The pulmonary artery pressure (PAP) changes were studied using Doppler echocardiography in preterm infants treated with an artificial surfactant (Exosurf) during the acute phase of respiratory distress syndrome (RDS). The ratio of pulmonary artery acceleration time to the right ventricular ejection time (AT:RVET), measured from the Doppler wave form, was determined in 38 infants before the first dose of Exosurf, at one and six hours after the first dose, immediately before the second dose of Exosurf, and at one, six, 12, 36, and 60 hours subsequently. The median AT:RVET ratio corrected for heart rate (AT:RVET(c)) increased significantly an hour after administration of the first dose of Exosurf from 0.330 (0.273-0.410) to 0.380 (0.303-0.445) and similarly an hour after the second dose from 0.426 (0.252-0.495) to 0.440 (0.373-0.500). These changes occurred against a steady increase in the median AT:RVET(c) over the first 72 hours.
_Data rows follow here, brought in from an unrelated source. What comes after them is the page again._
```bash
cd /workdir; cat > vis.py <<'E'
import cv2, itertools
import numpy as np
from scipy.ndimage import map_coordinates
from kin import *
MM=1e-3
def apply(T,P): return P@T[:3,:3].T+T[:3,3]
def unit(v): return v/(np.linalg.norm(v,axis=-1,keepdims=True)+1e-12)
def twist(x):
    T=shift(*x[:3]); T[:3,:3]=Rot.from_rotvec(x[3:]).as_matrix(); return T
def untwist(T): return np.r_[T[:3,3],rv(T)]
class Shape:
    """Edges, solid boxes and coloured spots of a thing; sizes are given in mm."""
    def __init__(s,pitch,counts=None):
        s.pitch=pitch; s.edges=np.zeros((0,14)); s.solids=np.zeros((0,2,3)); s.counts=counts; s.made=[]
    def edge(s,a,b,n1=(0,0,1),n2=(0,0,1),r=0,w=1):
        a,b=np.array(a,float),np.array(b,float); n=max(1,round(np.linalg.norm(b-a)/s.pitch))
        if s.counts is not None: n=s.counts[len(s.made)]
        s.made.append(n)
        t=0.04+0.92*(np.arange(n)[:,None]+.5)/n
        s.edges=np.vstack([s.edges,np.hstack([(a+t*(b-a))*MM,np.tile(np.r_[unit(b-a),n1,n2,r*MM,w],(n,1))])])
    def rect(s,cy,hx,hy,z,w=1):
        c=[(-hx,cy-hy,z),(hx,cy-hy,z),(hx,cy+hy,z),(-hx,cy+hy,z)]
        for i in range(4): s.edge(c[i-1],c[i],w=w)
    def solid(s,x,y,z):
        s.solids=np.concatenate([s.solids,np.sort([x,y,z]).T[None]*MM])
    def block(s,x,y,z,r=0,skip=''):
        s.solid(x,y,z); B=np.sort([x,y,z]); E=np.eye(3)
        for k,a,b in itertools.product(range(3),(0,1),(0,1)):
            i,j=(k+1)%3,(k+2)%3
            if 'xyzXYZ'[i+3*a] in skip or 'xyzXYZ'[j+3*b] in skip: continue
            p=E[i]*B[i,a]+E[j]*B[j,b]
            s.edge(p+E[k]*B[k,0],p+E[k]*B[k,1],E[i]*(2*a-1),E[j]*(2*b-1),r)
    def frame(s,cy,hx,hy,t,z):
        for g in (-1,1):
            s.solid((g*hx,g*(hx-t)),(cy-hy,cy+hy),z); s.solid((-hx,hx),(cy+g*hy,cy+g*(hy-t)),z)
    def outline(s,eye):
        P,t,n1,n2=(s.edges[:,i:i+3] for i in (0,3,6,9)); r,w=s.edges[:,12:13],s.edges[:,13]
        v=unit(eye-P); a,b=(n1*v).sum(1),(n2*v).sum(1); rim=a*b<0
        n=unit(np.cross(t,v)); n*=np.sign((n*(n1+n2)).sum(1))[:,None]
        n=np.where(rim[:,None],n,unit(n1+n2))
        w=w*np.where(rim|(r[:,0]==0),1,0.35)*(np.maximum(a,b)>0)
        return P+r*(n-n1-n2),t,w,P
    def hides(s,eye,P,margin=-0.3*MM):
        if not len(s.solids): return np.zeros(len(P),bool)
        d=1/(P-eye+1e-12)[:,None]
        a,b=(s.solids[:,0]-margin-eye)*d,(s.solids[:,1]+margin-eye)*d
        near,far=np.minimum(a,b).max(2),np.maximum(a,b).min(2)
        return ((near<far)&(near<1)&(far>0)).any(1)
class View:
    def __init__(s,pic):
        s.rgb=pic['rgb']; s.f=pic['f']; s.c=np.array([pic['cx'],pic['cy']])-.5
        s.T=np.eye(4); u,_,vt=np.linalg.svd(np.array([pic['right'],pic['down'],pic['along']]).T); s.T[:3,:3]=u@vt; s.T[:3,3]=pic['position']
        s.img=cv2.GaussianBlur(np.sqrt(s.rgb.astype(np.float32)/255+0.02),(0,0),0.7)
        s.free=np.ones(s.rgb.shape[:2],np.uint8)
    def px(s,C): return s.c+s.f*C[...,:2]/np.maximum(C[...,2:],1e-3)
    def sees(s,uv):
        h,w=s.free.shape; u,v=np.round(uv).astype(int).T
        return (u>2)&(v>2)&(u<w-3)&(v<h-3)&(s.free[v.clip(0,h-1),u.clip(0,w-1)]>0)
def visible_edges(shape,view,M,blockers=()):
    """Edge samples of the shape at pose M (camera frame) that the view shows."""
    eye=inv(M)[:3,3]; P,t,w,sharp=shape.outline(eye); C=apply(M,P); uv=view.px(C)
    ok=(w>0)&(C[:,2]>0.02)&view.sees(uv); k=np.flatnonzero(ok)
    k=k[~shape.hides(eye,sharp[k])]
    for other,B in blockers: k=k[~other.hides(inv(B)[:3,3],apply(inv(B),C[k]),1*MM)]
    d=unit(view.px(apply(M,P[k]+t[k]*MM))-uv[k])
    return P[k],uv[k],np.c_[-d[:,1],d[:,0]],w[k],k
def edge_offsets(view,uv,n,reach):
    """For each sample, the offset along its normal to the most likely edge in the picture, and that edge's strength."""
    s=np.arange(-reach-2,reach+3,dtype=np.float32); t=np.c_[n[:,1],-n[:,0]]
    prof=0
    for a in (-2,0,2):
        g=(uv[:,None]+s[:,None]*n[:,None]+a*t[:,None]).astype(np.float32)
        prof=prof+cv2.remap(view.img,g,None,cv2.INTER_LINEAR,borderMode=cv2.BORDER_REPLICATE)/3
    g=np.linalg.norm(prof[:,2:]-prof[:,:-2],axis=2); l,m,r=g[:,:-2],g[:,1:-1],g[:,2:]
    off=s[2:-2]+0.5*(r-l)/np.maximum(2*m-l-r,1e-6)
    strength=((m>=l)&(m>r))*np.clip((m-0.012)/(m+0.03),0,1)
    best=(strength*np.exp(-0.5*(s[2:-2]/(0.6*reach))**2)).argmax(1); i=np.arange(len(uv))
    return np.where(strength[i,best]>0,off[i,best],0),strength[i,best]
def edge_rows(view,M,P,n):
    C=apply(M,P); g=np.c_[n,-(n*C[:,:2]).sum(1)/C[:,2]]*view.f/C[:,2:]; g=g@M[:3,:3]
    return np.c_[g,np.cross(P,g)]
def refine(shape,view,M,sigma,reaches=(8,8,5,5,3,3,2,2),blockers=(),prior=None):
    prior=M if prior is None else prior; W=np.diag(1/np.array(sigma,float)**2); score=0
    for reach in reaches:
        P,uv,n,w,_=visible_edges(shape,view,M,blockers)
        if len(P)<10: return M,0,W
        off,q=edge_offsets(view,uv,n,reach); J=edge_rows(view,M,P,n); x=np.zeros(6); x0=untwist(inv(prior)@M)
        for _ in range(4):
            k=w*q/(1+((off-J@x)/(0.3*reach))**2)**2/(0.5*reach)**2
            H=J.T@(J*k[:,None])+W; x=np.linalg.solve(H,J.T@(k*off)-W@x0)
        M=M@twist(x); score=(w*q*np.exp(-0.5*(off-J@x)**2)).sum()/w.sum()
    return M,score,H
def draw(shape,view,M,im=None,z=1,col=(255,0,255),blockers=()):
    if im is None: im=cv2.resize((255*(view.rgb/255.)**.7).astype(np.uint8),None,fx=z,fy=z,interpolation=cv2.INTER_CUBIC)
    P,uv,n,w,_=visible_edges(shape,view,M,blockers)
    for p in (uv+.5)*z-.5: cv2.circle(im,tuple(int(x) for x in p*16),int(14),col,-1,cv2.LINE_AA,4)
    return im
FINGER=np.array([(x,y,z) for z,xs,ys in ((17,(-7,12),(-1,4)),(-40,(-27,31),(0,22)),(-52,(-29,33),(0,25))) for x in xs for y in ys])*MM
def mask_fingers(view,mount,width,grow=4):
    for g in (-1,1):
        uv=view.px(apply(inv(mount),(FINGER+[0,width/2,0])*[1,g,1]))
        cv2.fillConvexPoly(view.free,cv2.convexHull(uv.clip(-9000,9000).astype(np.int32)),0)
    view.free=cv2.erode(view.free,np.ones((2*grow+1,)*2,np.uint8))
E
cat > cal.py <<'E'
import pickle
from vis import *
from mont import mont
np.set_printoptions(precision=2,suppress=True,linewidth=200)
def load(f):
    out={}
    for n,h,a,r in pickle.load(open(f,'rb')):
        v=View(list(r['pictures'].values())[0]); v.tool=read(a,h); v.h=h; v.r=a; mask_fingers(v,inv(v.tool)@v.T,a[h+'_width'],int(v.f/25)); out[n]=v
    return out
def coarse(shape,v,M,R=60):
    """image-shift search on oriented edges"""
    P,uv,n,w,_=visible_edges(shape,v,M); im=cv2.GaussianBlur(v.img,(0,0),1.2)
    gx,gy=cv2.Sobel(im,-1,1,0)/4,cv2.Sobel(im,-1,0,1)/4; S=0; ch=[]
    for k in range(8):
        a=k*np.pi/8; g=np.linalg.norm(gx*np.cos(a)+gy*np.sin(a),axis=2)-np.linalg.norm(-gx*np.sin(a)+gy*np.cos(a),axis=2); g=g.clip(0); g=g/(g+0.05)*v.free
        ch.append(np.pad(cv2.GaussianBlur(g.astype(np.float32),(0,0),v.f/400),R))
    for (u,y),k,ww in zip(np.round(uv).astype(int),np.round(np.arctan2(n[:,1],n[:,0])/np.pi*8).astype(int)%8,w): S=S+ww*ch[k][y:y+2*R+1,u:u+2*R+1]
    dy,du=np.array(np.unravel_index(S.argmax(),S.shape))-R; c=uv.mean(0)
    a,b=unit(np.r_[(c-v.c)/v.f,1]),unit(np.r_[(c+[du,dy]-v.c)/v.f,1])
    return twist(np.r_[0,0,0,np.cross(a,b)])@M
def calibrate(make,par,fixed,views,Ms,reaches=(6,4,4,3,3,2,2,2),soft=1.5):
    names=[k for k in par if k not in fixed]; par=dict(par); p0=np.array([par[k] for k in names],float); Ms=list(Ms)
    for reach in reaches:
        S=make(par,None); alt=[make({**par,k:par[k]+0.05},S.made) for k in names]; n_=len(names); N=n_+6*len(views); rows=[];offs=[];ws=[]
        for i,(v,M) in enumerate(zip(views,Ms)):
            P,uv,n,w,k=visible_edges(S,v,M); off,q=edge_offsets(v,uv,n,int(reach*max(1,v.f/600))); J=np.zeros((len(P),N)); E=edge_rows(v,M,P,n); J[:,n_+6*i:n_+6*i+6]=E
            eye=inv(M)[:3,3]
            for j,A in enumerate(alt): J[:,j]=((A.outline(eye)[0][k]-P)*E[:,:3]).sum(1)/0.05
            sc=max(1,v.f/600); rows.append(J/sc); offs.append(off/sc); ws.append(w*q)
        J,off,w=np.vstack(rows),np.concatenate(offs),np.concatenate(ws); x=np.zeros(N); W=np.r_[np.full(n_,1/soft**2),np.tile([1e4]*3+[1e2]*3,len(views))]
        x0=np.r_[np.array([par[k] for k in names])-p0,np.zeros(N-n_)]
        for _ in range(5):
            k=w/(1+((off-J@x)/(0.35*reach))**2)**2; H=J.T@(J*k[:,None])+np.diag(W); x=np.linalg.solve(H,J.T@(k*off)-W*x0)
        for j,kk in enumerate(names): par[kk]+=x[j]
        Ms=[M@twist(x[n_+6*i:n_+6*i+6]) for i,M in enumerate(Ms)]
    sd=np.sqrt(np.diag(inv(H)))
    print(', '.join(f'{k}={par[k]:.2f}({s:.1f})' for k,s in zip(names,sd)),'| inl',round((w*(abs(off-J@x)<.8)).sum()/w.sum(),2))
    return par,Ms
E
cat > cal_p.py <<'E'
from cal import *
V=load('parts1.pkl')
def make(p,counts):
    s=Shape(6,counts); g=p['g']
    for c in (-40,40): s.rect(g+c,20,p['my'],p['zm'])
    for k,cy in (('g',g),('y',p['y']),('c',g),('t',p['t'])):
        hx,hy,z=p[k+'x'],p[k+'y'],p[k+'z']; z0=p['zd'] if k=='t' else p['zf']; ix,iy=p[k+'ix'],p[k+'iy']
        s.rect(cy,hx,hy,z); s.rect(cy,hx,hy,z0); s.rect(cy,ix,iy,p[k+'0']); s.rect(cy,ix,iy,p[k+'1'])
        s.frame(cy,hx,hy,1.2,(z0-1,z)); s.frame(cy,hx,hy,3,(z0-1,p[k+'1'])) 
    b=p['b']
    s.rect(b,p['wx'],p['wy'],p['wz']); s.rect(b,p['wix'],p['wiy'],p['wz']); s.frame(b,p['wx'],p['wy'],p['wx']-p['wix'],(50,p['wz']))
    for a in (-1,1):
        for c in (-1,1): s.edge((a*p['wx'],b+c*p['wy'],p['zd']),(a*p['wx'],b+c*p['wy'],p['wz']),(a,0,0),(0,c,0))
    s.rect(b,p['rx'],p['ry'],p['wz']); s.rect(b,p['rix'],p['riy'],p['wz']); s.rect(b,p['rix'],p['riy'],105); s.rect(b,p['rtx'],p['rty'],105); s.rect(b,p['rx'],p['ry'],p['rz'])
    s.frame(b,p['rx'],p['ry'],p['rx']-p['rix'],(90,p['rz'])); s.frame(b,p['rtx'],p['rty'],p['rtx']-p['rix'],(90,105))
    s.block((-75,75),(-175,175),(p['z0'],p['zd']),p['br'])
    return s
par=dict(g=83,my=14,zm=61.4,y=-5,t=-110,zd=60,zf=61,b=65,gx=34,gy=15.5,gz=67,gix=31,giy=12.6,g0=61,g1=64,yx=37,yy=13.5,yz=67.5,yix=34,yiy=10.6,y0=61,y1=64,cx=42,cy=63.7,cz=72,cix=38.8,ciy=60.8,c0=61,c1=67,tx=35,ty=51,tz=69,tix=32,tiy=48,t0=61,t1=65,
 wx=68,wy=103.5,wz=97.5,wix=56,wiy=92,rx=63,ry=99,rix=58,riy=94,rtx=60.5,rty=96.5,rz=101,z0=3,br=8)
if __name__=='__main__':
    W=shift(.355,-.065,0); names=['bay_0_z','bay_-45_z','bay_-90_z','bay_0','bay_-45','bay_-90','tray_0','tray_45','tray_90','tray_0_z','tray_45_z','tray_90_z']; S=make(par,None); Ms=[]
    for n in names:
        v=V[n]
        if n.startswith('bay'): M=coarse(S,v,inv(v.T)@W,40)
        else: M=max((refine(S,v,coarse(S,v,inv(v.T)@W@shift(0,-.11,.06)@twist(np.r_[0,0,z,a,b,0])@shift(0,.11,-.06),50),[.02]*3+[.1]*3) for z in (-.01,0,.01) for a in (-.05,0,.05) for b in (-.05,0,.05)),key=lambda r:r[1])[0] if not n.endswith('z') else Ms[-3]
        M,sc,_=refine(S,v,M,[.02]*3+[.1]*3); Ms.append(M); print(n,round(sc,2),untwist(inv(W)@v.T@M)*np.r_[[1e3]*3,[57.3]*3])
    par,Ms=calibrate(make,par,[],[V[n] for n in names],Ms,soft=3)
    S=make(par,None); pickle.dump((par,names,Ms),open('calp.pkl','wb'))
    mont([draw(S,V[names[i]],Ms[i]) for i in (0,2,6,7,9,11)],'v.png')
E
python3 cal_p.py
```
It is concluded that the reduction in PAP correlates well with clinical parameters of disease severity and raises questions regarding the mode of action of Exosurf.

摘要

在呼吸窘迫综合征(RDS)急性期,使用多普勒超声心动图研究了接受人工表面活性剂(Exosurf)治疗的早产儿的肺动脉压(PAP)变化。从多普勒波形测量的肺动脉加速时间与右心室射血时间之比(AT:RVET),在38例婴儿首次给予Exosurf之前、首次给药后1小时和6小时、即将给予第二次Exosurf之前以及随后的1、6、12、36和60小时测定。校正心率后的AT:RVET中位数比值(AT:RVET(c))在首次给予Exosurf后1小时显著增加,从0.330(0.273 - 0.410)增至0.380(0.303 - 0.445),第二次给药后1小时也类似地从0.426(0.252 - 0.495)增至0.440(0.373 - 0.500)。这些变化是在最初72小时内AT:RVET(c)中位数持续增加的背景下发生的。结论是PAP的降低与疾病严重程度的临床参数密切相关,并引发了关于Exosurf作用方式的问题。